リフォームすることは良いことなのか

私は超がつくほどのド田舎で育ちました。実家も古くインターホンもなし、トイレも和式、お風呂も五右衛門風呂がまだありました。部屋のほとんどが和室、炊事場は土間で出来ており釜戸もありました。
そんな私は高校を卒業して練馬区に就職で引っ越しました。初めて一人暮らしをした練馬区の部屋はリノベーションされたフローリングで掃除もしやすく、インターホンもついており防犯面もばっちり、キッチンもIH式の掃除がしやすいコンロ、トイレもウォシュレット付のきれいなトイレ、お風呂も追い炊き機能付の便利なお風呂でした。なにからなにまで最新で快適な生活を送れていました。地元には1年に1,2回ほどしか帰省することが出来ませんでした。久しぶりに実家に帰るとやっぱり慣れ育った家の土間や五右衛門風呂や畳の良さがしみじみ感じました。

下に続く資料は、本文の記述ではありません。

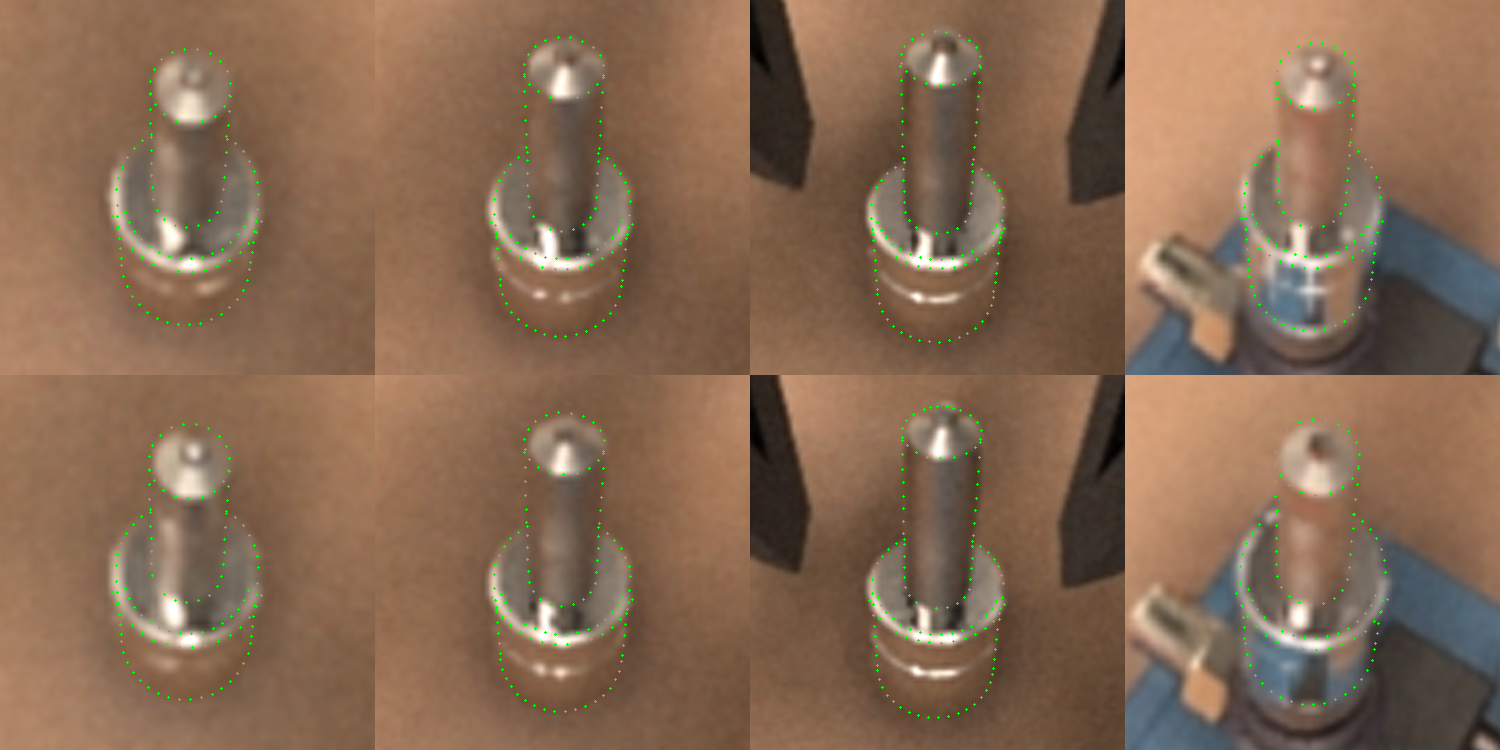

ある日おじいちゃんが脳梗塞で倒れ体に麻痺が残り、実家をバリアフリーの家にリフォームすると家族会議で決まりました。私は大いに賛成でした。最新の家、家電、バリアフリーの方が快適で住みやすいと思っていたからです。半年もたたないうちにリフォームは終わり、新しくなった家を見に行きました。確かに快適に暮らせるように出来てはいましたが、少し寂しい気持ちになりました。私の1番大好きだった五右衛門風呂がなくなっていました。五右衛門風呂はなかなかお湯が冷めません。側面に寄っかかっても背中が冷えません。ヒノキが燃える良い匂いもします。なくなって初めて気づきました。釜戸で炊くご飯や、七輪で焼くお魚も食べられなくなりました。家族も住みやすく和なったけど大変後悔していました。便利で快適な暮らしはとても良いことだと思いますが、思い出や馴染みのあるものは残せる物は残した方が良いと思いました。リフォームをするにしろ前の暮らしと最新の暮らしの良い融合が出来るともっと快適な暮らしが出来るのではないかと思いました。